After communication between Krauss and Dr. Gabriel Palmer-Fernandez, a philosophy and religious studies professor, the professor contacted YSU President David C. Sweet via e-mail.

Palmer-Fernandez, director of YSU's Dr. James Dale Ethics Center, has said he was approached by three people, staff and students, who were concerned that there might be pornography on Habat's computer.

The extent of the concern, he has said, prompted him to relay the information to Sweet. Sweet, in turn, formed the committee to investigate.

On release of the report Thursday, Habat issued a statement: "When we treat people as targets rather than as human beings, we need to look inside our souls to see what is motivating us."

Palmer-Fernandez declined to comment, saying his lawyer advised against it. In a memo to the committee, dated March 17, he said he was hesitant to provide testimony because he was concerned about "possible retaliation from the administration."

"Based on all the facts known to me, Dr. Palmer-Fernandez acted in an entirely professional manner," said Dr. Thomas Shipka, chairman of the philosophy and religious studies department.

"He simply transmitted a report by another university employee to the president and provost with the suggestion that they investigate the matter."

Shipka said a new professional conduct policy should be ready for review by the president and board of trustees within the next month. It provides a means for faculty to handle allegations of ethical wrongdoing.
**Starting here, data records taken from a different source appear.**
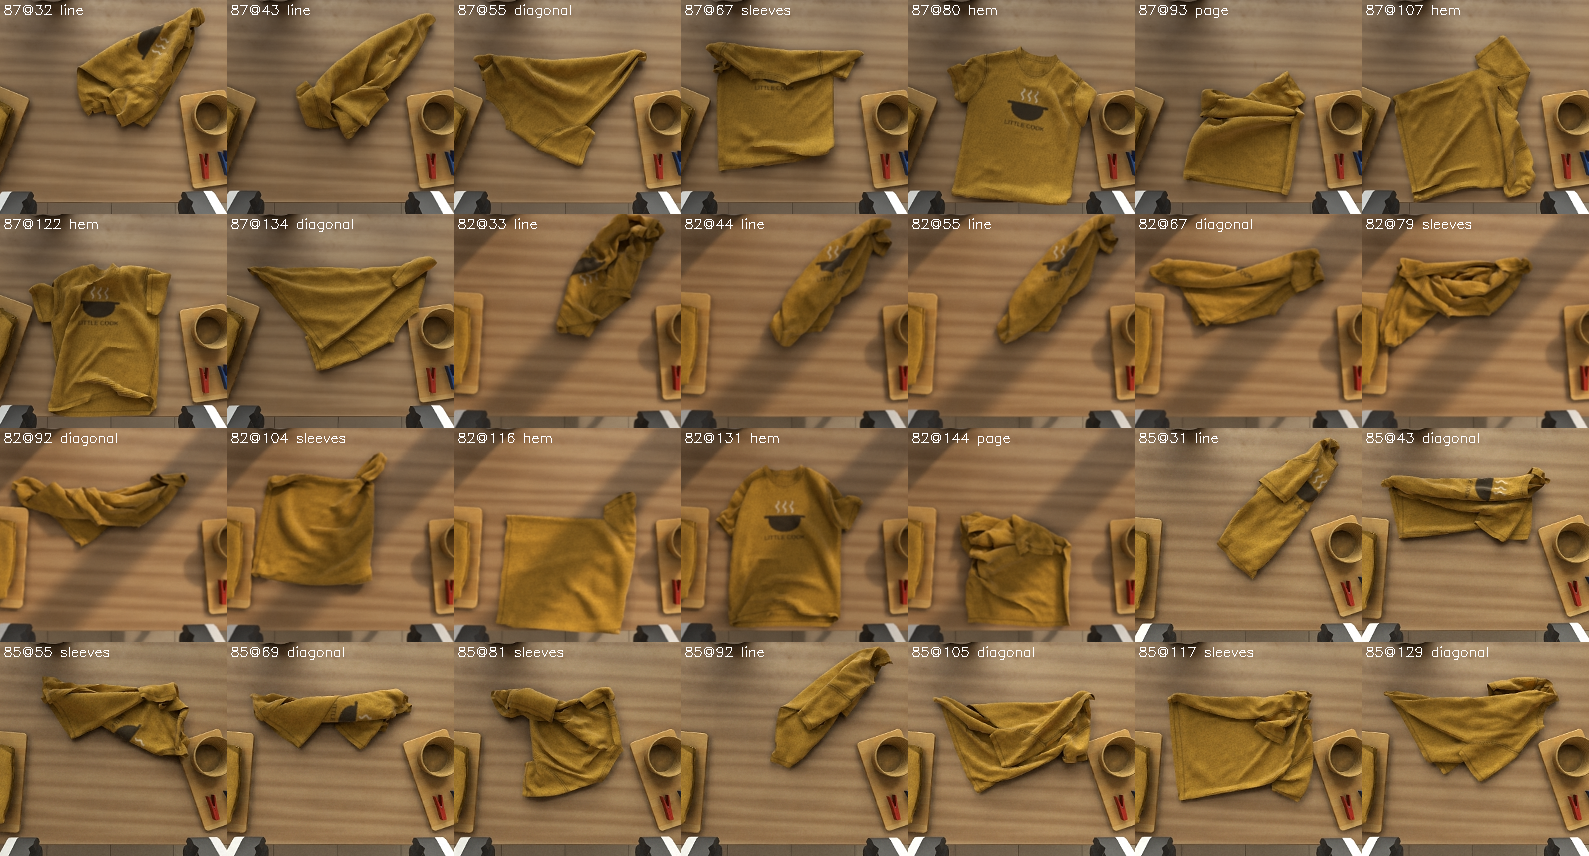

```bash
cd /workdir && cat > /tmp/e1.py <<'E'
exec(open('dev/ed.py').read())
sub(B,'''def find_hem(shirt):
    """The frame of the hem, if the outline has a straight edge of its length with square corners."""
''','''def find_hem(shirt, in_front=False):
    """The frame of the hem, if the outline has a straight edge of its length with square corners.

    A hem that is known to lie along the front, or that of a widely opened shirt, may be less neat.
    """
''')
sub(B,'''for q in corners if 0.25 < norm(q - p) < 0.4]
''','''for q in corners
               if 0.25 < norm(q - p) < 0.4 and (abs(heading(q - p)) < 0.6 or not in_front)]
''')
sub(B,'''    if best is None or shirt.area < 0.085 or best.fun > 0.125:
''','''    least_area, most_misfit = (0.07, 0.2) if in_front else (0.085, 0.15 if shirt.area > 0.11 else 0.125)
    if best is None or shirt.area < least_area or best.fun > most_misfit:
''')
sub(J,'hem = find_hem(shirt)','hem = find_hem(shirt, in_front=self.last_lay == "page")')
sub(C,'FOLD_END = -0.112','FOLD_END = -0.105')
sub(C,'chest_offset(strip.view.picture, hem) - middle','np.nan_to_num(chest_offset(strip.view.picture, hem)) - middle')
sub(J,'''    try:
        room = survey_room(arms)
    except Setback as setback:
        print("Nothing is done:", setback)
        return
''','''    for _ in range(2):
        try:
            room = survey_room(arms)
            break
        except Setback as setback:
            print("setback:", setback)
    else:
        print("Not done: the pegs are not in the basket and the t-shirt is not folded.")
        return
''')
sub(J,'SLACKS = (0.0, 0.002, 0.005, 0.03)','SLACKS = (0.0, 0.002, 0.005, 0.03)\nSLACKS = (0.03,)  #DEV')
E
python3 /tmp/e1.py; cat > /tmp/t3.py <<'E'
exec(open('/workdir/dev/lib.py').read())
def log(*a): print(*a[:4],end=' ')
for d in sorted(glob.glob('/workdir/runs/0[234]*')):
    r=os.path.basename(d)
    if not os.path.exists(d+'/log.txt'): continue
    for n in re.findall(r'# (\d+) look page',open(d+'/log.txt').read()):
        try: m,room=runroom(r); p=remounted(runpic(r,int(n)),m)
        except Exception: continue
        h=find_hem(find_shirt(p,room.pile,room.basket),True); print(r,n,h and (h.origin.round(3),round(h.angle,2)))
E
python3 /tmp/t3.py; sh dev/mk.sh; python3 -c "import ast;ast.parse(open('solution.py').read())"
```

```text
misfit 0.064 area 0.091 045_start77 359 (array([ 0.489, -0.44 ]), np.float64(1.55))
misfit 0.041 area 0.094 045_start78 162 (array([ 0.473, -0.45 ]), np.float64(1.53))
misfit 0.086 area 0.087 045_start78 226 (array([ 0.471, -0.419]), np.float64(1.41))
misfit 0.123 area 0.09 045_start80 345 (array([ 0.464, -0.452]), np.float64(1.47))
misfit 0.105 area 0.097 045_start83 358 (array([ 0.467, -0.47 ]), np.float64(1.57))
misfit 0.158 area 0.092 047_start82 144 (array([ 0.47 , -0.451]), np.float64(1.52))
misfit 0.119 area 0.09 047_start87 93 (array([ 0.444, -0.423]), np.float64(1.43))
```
"If the Habat investigation shows anything," Shipka said, it shows the need for quick action on the policy.

The two people who complained never surfaced, said Dr. James Morrison, professor and chairman of the psychology department who chaired the three-member investigatory panel.

What happened

Habat had left the laptop at his Cleveland-area home, where his family used it, Morrison said.

Morrison said the committee hired a computer forensic expert to review the contents of the laptop hard drive.

The icon in question appeared on the desktop after the use of AOL and Juno Internet accounts by a minor in the household, according to the report.

The hard drive contained "trojans" and a "worm" that can cause items to appear in a computer system unbeknownst to Internet users, according to the expert's report.

The family member acknowledged the Internet use to a committee member.

The icon is a link to advertisements for various pay-per-view Web sites that most people would guess are pornographic, Morrison said.

"Anyone that does a search and hits the wrong thing can come up with these things," Morrison said. "These sites were never accessed."

Habat was not aware of the icon, Morrison said, because he had not used the laptop for a while.

Morrison and the committee have recommended that Sweet review university computer-use policy.

The policy allows personal use of computers if it does not interfere with university business. It does not refer to use by family members.

Habat declined to comment further. He has not been reprimanded. Sweet will discuss the matter with him and go from there, said Walt Ulbricht, YSU's executive director of marketing and communications.